После того как граф Сандор Батьяни впал в немилость у герцога Нассауского и был заключен в висбаденскую тюрьму, слуга его, цыган Риго, чувствовал себя очень неважно. По приказанию герцога дворец графа Батьяни был заперт и запечатан; бумаги его подверглись судебному просмотру, прислуга была уволена, а вместе с нею лишился места и Риго, очутившийся благодаря этому в незавидном положении. Он уже больше не имел возможности жить, бездельничая по целым дням; прежняя его служба состояла не в исполнении обязанностей камердинера, а в том, чтобы помогать своему хозяину при выполнении его преступных замыслов. Теперь же он не мог больше бить баклуши, не располагал свободными деньгами, как это бывало раньше. Ему пришлось расстаться даже со своей роскошной ливреей, ему дали понять, что присутствие его в герцогстве Нассауском отнюдь не необходимо и что было бы весьма приятно, если бы он вернулся туда, откуда пришел, то есть в Венгрию.

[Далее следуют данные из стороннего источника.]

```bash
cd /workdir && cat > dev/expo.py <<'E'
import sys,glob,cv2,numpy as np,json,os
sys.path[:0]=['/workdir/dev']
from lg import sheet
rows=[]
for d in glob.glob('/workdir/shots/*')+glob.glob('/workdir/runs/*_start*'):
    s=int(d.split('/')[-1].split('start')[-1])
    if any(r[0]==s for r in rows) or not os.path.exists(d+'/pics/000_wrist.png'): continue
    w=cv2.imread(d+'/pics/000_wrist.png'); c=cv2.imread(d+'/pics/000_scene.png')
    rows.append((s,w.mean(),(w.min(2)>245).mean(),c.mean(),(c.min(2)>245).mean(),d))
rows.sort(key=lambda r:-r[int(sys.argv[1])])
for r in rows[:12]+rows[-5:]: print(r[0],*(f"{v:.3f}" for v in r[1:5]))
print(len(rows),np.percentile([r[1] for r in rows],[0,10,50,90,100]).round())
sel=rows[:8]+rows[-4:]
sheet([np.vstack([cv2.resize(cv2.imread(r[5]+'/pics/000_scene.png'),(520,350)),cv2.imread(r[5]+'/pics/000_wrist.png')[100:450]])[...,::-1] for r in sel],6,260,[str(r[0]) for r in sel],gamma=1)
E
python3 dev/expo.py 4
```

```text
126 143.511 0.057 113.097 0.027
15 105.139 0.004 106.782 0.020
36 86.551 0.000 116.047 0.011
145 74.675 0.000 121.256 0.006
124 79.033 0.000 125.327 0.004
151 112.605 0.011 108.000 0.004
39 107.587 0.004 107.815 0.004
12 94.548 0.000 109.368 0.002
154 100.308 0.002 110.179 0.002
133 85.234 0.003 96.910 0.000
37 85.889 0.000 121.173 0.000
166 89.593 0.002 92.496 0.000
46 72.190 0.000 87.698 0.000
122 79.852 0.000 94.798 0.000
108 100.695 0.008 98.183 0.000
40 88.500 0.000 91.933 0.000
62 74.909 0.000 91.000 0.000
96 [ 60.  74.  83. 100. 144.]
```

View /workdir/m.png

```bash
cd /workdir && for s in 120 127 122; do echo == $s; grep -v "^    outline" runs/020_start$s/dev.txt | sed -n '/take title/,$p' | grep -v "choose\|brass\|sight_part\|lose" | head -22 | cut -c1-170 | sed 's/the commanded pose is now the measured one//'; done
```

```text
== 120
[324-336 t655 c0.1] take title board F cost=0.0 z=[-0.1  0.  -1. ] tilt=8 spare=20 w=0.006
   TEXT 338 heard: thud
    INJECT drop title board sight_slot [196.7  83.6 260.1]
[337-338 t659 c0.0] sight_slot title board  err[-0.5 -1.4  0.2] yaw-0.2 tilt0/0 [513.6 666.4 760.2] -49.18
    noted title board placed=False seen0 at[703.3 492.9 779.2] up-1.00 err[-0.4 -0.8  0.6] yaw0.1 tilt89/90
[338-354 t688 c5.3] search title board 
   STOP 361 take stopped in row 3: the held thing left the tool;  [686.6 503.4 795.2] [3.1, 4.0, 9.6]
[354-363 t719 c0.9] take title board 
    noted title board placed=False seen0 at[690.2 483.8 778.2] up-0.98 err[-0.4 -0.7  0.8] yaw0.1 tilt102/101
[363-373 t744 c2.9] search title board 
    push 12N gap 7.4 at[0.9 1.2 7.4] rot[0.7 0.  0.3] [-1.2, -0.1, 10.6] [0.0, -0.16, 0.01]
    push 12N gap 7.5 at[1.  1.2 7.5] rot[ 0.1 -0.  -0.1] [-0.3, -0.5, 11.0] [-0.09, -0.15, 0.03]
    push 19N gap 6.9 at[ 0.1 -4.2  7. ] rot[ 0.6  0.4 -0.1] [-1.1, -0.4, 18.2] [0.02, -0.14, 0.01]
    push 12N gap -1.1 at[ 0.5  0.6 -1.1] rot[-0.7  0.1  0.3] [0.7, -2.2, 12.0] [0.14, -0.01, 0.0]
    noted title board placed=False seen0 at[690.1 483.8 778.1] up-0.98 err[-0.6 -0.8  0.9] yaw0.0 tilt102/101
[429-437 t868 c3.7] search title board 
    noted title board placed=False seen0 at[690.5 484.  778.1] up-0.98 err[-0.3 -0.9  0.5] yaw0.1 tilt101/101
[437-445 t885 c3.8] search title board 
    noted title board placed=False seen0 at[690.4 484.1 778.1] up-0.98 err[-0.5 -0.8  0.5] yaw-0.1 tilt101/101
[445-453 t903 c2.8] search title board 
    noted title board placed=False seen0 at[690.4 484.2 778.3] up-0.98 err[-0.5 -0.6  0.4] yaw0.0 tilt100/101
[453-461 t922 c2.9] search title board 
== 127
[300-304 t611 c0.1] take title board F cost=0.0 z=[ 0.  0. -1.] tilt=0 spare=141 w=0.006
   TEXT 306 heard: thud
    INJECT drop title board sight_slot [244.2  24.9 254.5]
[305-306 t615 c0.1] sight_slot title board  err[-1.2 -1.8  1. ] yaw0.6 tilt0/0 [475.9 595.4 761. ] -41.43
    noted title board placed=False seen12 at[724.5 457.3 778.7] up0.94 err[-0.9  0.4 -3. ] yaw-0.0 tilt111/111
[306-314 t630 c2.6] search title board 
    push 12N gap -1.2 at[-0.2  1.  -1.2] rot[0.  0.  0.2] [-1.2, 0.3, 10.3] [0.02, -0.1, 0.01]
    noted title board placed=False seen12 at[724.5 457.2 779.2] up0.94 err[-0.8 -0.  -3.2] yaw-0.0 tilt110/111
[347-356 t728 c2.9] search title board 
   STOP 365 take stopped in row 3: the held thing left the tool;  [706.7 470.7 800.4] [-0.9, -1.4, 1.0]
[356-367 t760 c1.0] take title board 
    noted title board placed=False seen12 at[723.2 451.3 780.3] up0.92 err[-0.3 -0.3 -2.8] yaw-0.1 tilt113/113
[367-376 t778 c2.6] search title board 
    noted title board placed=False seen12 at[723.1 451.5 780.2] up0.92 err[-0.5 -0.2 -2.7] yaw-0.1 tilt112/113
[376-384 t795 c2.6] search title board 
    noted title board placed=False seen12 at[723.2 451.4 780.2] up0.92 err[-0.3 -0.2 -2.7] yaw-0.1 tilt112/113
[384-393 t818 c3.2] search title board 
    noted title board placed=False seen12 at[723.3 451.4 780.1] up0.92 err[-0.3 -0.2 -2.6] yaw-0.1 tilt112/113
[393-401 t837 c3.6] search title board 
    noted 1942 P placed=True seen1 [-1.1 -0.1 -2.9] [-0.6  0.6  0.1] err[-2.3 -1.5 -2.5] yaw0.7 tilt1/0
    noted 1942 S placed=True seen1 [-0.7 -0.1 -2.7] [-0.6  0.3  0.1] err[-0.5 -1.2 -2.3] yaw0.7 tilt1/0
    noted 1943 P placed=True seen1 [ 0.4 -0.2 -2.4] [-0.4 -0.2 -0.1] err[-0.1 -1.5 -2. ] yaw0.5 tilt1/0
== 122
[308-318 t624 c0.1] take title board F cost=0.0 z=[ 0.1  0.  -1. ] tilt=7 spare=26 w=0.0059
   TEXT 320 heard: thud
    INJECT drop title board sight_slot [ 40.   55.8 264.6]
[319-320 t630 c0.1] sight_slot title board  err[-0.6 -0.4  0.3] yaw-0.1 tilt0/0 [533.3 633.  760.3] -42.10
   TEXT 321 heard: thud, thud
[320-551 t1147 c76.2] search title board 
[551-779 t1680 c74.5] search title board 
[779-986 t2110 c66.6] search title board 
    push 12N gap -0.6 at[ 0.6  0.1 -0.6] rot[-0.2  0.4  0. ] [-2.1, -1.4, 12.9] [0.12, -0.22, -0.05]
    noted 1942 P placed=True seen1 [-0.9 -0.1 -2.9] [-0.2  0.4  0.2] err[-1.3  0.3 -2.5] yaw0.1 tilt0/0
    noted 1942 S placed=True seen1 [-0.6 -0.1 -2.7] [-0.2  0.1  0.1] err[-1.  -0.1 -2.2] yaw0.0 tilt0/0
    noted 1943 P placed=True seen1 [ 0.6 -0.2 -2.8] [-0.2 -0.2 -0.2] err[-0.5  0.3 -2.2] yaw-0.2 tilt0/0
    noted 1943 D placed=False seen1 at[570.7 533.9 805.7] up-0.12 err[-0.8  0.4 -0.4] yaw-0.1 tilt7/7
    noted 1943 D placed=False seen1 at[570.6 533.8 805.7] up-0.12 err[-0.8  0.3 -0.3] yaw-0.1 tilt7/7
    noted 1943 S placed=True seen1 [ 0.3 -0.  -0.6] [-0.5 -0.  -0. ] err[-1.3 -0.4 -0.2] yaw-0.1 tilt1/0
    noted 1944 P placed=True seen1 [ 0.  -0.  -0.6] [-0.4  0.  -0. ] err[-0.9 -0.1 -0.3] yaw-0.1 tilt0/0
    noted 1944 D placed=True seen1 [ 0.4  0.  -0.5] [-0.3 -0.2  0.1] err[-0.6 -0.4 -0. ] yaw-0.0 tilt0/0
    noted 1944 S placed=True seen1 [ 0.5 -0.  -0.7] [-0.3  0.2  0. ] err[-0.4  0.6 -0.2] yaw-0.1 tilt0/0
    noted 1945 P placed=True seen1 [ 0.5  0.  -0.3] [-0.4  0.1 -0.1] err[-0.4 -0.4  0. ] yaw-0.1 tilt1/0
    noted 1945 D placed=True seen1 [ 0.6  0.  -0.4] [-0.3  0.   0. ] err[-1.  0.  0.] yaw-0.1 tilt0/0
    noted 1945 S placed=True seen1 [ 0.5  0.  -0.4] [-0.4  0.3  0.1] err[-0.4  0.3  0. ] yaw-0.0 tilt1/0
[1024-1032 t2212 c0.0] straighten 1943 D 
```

Но Риго был преданным слугой, хотя и не в обычном смысле слова. Он был вероломен, как никто, он более всего любил подлость и преступления и поэтому вполне искренно был привязан к своему господину, научившему его удить рыбу в мутной воде. Для него была очень тяжела разлука с графом Батьяни. Хотя он и сам был хитер и ловок во всяких темных делах, но Батьяни во многом превосходил его в этом отношении. Риго хорошо понимал, что он без своего господина ничего не стоит и что хорошая жизнь может вернуться только с возвращением самого графа.

Однако надежд на это возвращение было мало.

Как всегда, так и в данном случае, беда пришла не одна: герцог после ареста Батьяни воочию убедился во всей преступности своего прежнего любимца. Он знал, что благоволил негодяю, в чем его убедили многочисленные жалобы, поступившие на графа. Явились бесчисленные кредиторы и предъявили векселя графа; явились обманутые поставщики со счетами и всевозможные жалобщики. Все они предъявляли иски и требования.

Герцог распорядился, чтобы с графом поступили по всей строгости законов, чтобы карьера этого авантюриста была разоблачена во всей своей неприглядной наготе и чтобы преступник был подвергнут строжайшему наказанию.

Для того, чтобы ознакомиться с прошлым графа Батьяни, нужны были обширные расследования; а так как в XVIII веке не существовало еще телеграфа для быстрой передачи сведений, то приходилось ограничиваться сложной и длительной перепиской, так что расследование могло затянуться на несколько лет. Тем временем арестант должен был сидеть за решеткой, и для него и преданного ему Риго дорогое время пропадало даром.

Риго сообразил, что настало время «заработать» немного денег и что случай, подобный настоящему, вряд ли скоро представится вновь. Вспыхнувшая война во многих странах нарушила порядок: власти были сильно заняты и не имели времени следить за темными личностями, не упускавшими случая обогащаться путем обмана, подлогов и краж.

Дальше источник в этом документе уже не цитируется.